Yes, we're still talking about the Rowan County clerk who insisted that her Apostolic Christian beliefs would not allow her to sign -- as required by Kentucky law -- marriage licenses for same-sex couples. If you are drawing a blank, click here and surf around.

At the height of early Kim Davis mania -- when her brief time behind bars was dominating headlines and even evening news shows -- I had an interesting email dialogue with a mainstream news reporter. I was arguing, here at GetReligion, that reporters were ignoring two crucial facts in this story.

Fact 1: From the beginning, Davis and her legal team were open to a compromise that would allow other local and state officials to sign marriage licenses.

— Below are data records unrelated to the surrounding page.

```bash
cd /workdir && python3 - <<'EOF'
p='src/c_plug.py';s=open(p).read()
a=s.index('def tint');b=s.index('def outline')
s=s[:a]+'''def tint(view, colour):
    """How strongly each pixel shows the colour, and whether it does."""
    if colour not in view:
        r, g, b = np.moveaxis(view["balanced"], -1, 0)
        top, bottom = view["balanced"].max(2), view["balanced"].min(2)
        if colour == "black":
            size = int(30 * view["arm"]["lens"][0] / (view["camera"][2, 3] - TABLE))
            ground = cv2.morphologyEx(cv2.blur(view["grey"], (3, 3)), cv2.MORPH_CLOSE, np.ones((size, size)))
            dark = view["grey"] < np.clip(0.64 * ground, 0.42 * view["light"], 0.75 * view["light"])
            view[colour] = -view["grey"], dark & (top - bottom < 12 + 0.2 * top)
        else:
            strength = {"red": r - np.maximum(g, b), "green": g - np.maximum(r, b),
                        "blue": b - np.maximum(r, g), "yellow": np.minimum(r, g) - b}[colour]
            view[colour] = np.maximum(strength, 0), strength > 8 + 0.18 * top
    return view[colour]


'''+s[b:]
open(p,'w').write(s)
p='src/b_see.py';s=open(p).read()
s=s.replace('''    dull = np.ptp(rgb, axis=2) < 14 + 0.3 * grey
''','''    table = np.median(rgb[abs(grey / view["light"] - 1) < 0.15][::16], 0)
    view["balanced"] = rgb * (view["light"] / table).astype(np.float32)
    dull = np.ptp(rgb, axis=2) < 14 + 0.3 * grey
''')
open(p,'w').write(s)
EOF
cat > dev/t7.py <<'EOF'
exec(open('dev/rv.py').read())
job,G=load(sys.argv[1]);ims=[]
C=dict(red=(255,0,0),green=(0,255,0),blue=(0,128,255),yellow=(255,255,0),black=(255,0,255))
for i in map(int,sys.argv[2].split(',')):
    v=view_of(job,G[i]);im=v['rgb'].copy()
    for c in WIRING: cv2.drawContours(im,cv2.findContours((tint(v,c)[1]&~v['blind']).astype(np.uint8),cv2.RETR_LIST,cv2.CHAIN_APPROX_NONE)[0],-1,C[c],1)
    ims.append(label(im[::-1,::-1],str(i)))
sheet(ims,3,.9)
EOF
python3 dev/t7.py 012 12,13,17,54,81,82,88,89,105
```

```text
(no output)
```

This would mean removing the slot on the license form requiring the signature of the county clerk.

Fact 2. From the beginning, there were Democrats, as well as Republicans, in the state legislature who backed this compromise -- which would recognize the religious liberty rights of clerks, as well as the U.S. Supreme Court's 5-4 decision legalizing same-sex marriage.

The problem was my use of the positive word "compromise." I was working under what some considered the false impression that a political course of action represented "compromise" if it (a) granted each side their primary goal (same-sex marriage on one side, freedom of religious conscience on the other) and (b) was backed by a broad, centrist coalition of Democrats and Republicans.

My reporter friend's logic was simple: Elite journalists were not going to consider this a "compromise" if Davis was happy with it. Now, what's the implication of that statement?

This brings me to a recent Reuters piece that may, perhaps, wrap up the long, tortured story of Davis and her efforts in support of the free exercise of religious convictions (see the First Amendment). This development has not received much national attention, but I think it's crucial.